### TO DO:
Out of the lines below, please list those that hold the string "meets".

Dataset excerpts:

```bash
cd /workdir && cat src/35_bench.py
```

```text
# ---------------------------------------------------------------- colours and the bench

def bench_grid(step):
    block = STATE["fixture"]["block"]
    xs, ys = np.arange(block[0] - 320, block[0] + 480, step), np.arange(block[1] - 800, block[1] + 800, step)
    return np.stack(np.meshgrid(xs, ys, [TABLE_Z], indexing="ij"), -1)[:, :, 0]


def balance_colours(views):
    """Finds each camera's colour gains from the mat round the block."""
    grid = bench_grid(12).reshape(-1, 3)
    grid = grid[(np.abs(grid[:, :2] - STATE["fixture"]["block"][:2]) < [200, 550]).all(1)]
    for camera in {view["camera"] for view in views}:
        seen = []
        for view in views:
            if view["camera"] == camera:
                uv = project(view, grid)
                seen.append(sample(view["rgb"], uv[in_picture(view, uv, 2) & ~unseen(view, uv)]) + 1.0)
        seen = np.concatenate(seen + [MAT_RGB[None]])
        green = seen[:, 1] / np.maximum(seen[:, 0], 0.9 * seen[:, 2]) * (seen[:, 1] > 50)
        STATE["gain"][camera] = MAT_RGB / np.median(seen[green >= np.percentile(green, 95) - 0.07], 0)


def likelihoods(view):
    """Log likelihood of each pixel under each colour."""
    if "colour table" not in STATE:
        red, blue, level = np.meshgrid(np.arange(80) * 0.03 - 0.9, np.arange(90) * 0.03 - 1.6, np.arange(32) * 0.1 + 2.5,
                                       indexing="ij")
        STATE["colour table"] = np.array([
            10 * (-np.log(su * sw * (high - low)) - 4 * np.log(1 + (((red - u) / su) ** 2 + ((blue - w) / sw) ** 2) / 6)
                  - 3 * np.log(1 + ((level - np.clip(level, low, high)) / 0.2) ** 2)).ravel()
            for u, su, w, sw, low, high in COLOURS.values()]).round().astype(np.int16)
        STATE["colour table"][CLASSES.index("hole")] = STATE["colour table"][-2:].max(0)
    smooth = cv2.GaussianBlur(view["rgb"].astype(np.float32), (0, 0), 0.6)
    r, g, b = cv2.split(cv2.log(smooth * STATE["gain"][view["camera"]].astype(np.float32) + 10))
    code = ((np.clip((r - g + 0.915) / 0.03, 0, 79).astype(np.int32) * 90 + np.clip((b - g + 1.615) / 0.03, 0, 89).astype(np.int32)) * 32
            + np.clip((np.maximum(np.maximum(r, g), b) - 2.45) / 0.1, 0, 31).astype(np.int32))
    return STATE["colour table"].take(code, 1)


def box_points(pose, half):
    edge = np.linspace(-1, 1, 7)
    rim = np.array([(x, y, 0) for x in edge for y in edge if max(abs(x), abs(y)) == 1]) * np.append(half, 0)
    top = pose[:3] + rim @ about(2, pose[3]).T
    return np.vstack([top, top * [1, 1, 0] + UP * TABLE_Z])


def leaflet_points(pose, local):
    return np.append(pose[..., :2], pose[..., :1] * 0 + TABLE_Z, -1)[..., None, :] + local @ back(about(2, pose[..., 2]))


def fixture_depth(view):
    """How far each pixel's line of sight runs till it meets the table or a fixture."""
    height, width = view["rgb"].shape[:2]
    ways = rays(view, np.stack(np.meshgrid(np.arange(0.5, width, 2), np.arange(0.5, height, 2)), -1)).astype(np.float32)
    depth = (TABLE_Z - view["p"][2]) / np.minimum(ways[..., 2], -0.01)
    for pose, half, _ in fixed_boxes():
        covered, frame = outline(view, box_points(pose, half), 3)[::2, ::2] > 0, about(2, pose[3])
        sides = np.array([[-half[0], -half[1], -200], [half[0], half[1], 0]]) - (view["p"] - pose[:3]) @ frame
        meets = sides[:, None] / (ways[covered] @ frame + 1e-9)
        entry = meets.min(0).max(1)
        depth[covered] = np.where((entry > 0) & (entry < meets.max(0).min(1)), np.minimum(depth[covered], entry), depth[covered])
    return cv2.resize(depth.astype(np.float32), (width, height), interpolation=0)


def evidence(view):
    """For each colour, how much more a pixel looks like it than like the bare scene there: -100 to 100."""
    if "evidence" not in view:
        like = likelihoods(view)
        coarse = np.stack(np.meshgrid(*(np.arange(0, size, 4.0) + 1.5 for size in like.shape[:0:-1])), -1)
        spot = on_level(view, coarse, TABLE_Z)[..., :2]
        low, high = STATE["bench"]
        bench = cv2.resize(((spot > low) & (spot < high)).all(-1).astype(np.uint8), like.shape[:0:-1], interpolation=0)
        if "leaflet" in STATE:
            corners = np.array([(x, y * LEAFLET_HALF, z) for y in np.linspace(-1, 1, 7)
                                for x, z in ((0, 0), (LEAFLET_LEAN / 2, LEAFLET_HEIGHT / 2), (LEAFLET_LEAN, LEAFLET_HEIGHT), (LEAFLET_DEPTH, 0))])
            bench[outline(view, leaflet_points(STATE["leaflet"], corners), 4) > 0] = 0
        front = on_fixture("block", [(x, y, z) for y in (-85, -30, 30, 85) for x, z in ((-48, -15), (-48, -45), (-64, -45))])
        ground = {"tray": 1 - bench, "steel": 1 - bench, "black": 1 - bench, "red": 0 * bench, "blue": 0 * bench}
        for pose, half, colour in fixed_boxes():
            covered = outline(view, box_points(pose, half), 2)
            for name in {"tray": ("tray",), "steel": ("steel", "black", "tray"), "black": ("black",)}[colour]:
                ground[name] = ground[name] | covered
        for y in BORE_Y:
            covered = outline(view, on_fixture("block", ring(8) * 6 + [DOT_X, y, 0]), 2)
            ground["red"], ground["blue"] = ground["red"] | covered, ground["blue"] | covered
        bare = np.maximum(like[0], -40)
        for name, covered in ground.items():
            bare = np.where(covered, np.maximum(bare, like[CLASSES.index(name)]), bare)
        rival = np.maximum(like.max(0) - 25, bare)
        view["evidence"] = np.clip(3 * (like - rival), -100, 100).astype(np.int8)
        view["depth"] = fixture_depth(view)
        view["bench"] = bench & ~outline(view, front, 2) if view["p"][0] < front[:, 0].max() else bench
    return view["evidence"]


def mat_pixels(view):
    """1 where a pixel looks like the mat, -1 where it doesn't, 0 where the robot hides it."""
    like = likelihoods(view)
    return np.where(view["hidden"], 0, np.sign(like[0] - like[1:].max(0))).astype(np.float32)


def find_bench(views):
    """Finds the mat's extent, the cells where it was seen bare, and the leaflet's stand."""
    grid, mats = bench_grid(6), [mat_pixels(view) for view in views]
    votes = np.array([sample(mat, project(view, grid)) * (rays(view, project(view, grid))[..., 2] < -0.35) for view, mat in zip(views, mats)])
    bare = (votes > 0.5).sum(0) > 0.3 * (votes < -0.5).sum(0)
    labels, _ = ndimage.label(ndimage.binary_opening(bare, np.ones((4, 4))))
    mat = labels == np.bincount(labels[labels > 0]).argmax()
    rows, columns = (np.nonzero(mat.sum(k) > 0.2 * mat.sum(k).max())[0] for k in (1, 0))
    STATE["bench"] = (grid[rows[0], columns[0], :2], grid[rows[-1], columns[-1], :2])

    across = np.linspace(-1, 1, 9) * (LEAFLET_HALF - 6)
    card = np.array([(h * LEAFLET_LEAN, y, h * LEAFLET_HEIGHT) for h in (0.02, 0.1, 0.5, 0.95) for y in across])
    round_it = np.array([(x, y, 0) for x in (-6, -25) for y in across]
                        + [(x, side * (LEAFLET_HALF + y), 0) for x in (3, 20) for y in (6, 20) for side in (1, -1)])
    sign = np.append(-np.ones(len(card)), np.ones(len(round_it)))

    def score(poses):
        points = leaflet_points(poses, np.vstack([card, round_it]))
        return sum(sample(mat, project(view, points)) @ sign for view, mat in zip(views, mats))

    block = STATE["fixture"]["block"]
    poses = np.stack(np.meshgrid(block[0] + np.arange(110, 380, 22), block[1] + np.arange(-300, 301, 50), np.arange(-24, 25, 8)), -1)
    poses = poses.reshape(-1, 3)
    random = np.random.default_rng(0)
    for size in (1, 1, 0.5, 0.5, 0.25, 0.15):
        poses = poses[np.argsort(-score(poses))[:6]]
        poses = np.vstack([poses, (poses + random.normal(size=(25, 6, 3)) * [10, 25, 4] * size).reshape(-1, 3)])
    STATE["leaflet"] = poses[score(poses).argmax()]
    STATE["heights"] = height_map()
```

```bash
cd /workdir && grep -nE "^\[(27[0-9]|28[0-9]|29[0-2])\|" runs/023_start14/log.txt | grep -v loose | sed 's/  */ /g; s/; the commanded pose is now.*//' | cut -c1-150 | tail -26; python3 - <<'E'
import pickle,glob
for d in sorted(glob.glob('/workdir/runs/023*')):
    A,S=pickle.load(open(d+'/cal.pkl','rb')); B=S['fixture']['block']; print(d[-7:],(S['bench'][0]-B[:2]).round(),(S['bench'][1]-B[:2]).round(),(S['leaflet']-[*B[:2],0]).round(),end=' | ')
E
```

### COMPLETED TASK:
    """How far each pixel's line of sight runs till it meets the table or a fixture."""
        meets = sides[:, None] / (ways[covered] @ frame + 1e-9)
        entry = meets.min(0).max(1)
        depth[covered] = np.where((entry > 0) & (entry < meets.max(0).min(1)), np.minimum(depth[covered], entry), depth[covered])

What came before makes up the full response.